Archive for Dezember 2006

Das Weihnachtsbaum-Projekt

Dezember 24, 2006

christbaum-2006 „Das Volk, das im Finstern wandelt, sieht ein helles Licht, und über denen, die im Dunklen wohnen, leuchtet es hell.“ Jesaja 9,1

Da ich dieses Jahr zum ersten Mal am Heiligabend in meiner eigenen Wohnung bin, habe ich die Gelegenheit beim Schopfe ergriffen und mir den Wunsch erfüllt, den ich schon ganz lange hatte: einen eigenen Weihnachtsbaum! Allerdings war das gar nicht so einfach, und es gab einige Hürden zu überwinden, bis mein Baum so wie jetzt in unserem Wohnzimmer steht.

Zunächst einmal die Beschaffung des Baums: Wo kauft man so etwas denn? Bisher hatte ich zu Hause immer ein oder zwei Tage vor Weihnachten einen Baum direkt im Wald geschlagen. Das scheint es hier, obwohl es viel mehr Wald gibt, aber nicht zu geben. Also bin ich am dritten Adventssamstag losgezogen, nachdem ich mein Auto zu einem Tannenbaumtransporter (umgeklappte Rückbank und ein Nadelschutz aus einem alten Wachstuch) umgerüstet hatte. Beim ersten Christbaum-Center, ein Verschlag mitten auf einer Wiese übrigens ;-), wurde ich nicht fündig. Es ist ziemlich schwer, sich bei so vielen Bäumen für den schönsten zu entscheiden, muss ich sagen. Wie schwer ist das erst, wenn man sich auch noch mit jemandem anderen einigen muss, habe ich mich gefragt. Dann bin ich zum Forsthaus gefahren, wo es auch Bäume gab. Dort habe ich dann eine schöne 1,80 m große, schlanke Nordmanntanne gefunden. „Abies nordmanniana“, wie mich der Förster aufklärte. Als ich den Preis hörte, habe ich noch gedacht: „Ich will doch gar nicht den ganzen Wald kaufen.“ Aber es half ja alles nichts, mir gefiel dieser Baum, also habe ich ihn mitgenommen.

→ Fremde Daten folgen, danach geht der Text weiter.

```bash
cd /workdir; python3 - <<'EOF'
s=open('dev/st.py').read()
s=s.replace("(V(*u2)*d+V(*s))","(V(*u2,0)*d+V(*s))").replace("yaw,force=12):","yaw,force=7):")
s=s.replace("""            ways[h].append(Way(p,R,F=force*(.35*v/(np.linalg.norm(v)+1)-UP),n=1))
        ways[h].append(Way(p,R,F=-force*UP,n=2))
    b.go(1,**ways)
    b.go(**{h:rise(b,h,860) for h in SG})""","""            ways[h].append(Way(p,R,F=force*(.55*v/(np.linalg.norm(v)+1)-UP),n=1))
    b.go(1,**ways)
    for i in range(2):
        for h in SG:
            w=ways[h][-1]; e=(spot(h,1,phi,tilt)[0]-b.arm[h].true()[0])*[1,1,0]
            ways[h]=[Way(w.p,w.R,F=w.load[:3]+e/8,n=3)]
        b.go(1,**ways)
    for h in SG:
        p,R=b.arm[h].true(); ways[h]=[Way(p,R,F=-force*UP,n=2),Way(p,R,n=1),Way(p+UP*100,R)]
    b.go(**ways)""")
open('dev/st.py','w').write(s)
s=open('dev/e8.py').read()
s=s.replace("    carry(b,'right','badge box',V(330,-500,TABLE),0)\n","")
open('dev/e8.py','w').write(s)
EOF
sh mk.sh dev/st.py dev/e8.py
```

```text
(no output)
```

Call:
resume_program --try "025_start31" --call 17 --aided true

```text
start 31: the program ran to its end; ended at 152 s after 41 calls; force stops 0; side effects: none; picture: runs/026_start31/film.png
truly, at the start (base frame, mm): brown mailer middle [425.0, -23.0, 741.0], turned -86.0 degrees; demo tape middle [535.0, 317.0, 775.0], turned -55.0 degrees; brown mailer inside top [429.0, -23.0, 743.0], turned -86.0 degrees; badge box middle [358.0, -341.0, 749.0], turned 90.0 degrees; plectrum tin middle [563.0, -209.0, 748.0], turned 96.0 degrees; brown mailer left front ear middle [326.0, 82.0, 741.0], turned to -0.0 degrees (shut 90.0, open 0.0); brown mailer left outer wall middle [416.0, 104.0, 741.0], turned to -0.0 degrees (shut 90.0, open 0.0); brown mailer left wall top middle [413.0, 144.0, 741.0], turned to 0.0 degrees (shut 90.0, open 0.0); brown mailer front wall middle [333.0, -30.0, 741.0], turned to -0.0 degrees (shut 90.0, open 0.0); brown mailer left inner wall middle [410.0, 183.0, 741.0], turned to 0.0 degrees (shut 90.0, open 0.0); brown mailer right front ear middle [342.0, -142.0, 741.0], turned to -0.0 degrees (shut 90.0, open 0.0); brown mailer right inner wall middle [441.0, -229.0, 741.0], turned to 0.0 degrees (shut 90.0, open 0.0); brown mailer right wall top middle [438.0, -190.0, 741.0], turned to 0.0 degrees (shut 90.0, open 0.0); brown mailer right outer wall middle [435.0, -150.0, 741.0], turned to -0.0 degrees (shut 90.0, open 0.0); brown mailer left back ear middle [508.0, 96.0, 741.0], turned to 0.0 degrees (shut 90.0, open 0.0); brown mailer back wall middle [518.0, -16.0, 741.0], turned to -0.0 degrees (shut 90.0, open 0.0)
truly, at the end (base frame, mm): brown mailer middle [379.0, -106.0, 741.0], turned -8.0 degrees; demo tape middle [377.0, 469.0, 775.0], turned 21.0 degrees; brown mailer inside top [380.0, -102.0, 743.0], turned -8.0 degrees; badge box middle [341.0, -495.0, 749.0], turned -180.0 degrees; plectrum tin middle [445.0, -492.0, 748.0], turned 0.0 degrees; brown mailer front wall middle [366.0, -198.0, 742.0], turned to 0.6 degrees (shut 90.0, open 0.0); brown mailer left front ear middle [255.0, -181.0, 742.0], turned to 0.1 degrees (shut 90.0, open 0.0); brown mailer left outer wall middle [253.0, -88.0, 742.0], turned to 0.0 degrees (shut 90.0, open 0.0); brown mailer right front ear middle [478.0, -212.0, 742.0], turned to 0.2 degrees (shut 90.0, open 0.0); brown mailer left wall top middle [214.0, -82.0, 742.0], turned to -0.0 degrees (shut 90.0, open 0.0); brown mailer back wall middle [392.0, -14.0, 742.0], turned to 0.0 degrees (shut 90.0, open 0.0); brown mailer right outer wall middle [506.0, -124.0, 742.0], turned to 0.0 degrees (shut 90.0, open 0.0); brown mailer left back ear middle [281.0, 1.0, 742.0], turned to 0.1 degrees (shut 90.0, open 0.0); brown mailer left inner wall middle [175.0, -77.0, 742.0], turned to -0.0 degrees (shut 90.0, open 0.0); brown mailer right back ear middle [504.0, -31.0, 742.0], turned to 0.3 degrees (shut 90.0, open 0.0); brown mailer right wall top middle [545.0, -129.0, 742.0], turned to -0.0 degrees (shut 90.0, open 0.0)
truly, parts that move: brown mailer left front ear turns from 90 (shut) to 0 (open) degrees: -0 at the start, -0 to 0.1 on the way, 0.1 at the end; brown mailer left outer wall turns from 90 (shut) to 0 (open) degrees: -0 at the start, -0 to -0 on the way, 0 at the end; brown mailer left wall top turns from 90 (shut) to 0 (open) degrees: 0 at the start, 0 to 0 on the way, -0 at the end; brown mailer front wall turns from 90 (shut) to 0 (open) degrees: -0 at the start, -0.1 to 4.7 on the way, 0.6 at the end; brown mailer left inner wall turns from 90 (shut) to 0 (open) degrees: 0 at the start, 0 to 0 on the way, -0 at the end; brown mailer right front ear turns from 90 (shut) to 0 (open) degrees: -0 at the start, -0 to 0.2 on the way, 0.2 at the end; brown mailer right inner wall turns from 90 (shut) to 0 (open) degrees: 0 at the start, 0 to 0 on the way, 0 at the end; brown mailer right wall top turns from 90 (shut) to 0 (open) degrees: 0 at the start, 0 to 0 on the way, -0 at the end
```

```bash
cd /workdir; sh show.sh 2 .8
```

Beim Christbaumständer habe ich dann allerdings ein ziemliches Schnäppchen gemacht, denn Anfang der Woche gab’s im Woolworth Weihnachtsartikel schon 50% reduziert. Mit Licherketten hat mich der Nikolaus freundlichst bedacht. Für den Schmuck wollte ich eigentlich nur selbstgemachte Fröbelsterne verwenden. Ich habe dann aber schon ziemlich bald feststellen müssen, dass so ein Fröbelstern zwar klasse aussieht, aber das das Basteln doch ziemlich lange dauert, zumal dann, wenn man feinmotorisch eher unbegabt ist. 😉 Am Ende bin ich aber auf fast 30 kleine rote, weisse und rot-weisse Fröbelsterne gekommen, die sich am Baum super machen. Bei IKEA habe ich dann noch eine Erstausstattung für einen Weihnachtsbaum erstanden: 10 kleine Weihnachtswichtel und eine große Box mit roten glänzenden und matten Kugeln, Herzen, Sternen und Co.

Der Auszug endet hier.